Das Gemälde „Salvator Mundi“ von Leonardo da Vinci wurde im Jahr 2017 für 450 Millionen Dollar versteigert. Dieses Bild wurde im Jahr 1958 für 45 Pfund verkauft. Man sah damals dem Bild selbst offensichtlich nicht an, dass es einen solch hohen Wert darstellte. Nur die Annahme, dass es von Leonardo da Vinci persönlich gemalt wurde, katapultierte seinen Preis auf den Rekordwert von 450 Millionen Dollar. Ähnliches beobachtet man auch bei Oldtimern. Besonders gefragt sind Modelle, die einmal von einem berühmten Rennfahrer gefahren wurden oder an einem klassischen Rennen teilgenommen haben. Sobald es eine Geschichte und eine Zusatzinformation zu einem Objekt gibt, steigt es im Wert. Den Wert beinhaltet dann die Zusatzinformation und nicht die „Sache“. Eine Brosche, die Kaiserin Sissi getragen hat, wird durch diese Zusatzinformation um ein Vielfaches teurer. Insofern entpuppen sich aus meiner Sicht Sachwerte in der Regel als Liebhaberwerte und damit als willkürlich.
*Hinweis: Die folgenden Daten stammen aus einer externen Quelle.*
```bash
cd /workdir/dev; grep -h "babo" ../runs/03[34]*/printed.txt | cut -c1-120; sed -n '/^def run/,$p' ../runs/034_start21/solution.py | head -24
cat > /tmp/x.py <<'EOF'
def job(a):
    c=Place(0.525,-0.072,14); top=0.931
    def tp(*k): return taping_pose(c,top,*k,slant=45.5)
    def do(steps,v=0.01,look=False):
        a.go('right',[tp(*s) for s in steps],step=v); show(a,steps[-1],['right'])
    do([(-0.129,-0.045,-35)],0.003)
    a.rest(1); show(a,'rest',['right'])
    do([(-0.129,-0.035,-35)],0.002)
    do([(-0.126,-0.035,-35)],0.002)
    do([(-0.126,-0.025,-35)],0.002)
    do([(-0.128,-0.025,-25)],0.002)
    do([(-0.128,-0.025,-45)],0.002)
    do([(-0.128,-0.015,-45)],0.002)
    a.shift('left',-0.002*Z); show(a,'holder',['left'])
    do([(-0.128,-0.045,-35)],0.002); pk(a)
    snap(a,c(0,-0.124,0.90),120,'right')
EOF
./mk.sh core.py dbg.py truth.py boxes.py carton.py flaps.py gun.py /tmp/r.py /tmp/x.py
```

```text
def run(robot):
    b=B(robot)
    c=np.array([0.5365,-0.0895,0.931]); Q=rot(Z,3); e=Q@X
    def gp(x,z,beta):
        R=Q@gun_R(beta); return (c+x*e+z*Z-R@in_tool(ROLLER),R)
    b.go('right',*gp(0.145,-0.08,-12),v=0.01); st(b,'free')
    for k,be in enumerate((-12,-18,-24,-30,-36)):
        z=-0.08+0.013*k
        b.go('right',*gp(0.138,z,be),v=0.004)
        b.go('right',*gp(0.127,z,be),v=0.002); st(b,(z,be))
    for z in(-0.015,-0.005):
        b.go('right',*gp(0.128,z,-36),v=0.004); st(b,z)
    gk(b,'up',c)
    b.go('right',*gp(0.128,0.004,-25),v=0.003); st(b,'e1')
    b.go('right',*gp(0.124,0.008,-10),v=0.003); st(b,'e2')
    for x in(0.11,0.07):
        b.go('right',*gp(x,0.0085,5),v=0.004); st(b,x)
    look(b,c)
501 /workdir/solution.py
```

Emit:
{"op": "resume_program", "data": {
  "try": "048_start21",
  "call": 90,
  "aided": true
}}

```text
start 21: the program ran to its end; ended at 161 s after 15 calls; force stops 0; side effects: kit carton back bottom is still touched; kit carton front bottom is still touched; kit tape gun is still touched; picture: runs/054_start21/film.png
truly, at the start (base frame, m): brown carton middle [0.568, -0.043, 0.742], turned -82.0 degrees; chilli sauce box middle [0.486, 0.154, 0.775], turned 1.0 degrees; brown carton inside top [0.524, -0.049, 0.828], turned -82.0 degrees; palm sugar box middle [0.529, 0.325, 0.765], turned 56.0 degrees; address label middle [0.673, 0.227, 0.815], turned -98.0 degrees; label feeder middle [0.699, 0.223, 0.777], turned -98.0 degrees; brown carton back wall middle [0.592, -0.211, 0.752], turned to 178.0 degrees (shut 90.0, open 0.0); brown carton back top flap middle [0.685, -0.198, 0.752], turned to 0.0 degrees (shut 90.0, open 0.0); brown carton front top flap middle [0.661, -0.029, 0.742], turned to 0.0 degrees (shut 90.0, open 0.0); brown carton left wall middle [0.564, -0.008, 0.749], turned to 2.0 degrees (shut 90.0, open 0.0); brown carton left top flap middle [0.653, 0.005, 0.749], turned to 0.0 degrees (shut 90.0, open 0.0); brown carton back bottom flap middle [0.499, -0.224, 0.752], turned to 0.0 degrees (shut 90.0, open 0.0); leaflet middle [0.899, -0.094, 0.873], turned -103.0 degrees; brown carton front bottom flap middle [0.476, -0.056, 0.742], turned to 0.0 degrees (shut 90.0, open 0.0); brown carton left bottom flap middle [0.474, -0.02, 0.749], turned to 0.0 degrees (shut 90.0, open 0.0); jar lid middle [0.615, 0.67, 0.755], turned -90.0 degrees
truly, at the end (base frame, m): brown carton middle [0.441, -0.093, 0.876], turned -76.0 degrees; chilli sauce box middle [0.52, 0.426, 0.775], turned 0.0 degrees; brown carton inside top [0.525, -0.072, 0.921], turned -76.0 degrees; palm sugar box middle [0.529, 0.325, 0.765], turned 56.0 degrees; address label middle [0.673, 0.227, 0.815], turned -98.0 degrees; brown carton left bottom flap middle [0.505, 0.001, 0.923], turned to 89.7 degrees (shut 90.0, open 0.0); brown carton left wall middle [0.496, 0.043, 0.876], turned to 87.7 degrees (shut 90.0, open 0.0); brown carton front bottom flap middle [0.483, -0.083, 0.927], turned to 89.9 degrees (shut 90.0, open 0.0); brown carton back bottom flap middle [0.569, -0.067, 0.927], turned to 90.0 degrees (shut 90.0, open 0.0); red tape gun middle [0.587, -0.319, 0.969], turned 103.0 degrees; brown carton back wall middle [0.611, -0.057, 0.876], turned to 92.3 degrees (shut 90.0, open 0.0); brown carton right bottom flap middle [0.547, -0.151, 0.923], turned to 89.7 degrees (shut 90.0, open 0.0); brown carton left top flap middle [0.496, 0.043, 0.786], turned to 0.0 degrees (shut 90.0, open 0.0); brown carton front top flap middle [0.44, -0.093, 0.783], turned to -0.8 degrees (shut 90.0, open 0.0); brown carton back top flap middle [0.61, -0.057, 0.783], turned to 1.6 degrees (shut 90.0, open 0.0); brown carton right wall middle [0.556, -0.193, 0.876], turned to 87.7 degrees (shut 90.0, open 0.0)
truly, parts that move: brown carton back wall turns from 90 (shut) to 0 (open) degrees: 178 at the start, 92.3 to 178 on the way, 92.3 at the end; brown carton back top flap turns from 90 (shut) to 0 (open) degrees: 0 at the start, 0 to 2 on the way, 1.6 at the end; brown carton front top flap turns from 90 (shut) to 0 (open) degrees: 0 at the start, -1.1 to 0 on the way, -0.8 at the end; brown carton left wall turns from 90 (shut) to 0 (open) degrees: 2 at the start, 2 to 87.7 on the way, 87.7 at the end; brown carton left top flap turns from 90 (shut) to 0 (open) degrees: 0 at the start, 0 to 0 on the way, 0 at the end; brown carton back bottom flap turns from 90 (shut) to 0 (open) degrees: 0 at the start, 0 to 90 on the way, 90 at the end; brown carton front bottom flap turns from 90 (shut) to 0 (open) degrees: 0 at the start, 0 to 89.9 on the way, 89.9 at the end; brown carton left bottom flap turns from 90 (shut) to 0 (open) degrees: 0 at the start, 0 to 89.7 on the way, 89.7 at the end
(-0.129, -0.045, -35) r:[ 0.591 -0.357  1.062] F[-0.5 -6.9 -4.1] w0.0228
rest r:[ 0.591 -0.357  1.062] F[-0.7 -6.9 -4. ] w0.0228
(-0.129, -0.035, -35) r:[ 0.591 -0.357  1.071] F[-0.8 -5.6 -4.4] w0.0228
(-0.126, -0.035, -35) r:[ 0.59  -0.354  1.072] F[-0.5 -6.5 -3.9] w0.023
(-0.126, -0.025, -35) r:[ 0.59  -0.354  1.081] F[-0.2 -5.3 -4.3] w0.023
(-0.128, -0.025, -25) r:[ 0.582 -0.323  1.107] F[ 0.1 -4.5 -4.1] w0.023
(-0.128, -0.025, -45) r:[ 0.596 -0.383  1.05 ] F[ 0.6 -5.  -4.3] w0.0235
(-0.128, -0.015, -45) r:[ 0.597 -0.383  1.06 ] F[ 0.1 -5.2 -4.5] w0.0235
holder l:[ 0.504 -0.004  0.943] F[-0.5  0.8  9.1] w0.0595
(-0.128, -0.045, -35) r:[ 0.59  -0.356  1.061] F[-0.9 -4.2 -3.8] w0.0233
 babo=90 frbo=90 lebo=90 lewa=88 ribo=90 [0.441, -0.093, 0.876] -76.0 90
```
Es gibt auch negative Zusatzinformationen, wie ich aus der eigenen Familiengeschichte weiß. Ein vor über 100 Jahren erworbenes Bild von Lucas Cranach dem Älteren erwies sich im Nachhinein als nur aus seiner Schule und erzielte beim Verkauf einen Bruchteil des Kaufpreises: Der umgekehrte „Salvator Mundi“-Fall war eingetreten!
Weine als Wertanlage?
Auch Wein als Investitionsobjekt zum Schutz gegen Inflation erweist sich als schwieriges Feld. Im Preis steigen im Wesentlichen nur die Premier Crus aus dem Bordelais, also die sechs als erstklassig eingestuften Weingüter aus der Gegend um Bordeaux. Und auch bei diesen Weinen entscheidet die Zusatzinformation, wie der Weinpapst Robert Parker sie bei seinen Degustationen einstuft, über den Preis. Man kann die kommenden Weine subskribieren, also kaufen, bevor sie ausgeliefert werden. Wenn sie dann das erste Mal entkorkt, von Parker probiert und benotet werden, entscheidet sich, ob der Preis des Weines steigen oder fallen wird. Ein subskribierter Wein, der von Parker mit 100 von 100 Punkten klassifiziert wird, vervielfacht sich mit dieser Information im Preis. Diese Bordeaux-Weine lassen sich im Gegensatz zu den meisten, ja fast allen anderen Weinen sehr lange lagern und gewinnen mit der Zeit durchaus deutlich im Preis.
Immobilien als Sachwerte?
Wenn davon die Rede ist, dass in Sachwerte investiert werden soll, sind in der Regel Immobilien gemeint. Doch auch bei Immobilien richtet sich der Wert nach einem Ertrag oder möglichen Ertrag. Wie ich ebenfalls aus der Familiengeschichte weiß, wird Land, auf dem nicht gebaut werden darf und auf dem auch nichts Sinnvolles angebaut werden kann, mit der Zeit nicht wertvoller. Um die Familiengeschichte zu Ende zu erzählen: Von den Anlagen von vor dem Zweiten Weltkrieg erzielten die Gemälde in den 1980er-Jahren nur einen Bruchteil der Kaufpreise, das Land hatte nicht an Wert zugelegt, Teppiche waren nicht wertvoller und Anleihen des Deutschen Reiches waren fast wertlos geworden. Nur die Aktien hatten ihren Wert nicht nur erhalten, sondern sind auf ein Vielfaches des angelegten Betrags gestiegen und haben damit die Verluste aller anderen Anlagen ausgeglichen. Damit sind wir auch schon bei den Aktien, die fälschlicherweise oft als Sachwerte bezeichnet werden.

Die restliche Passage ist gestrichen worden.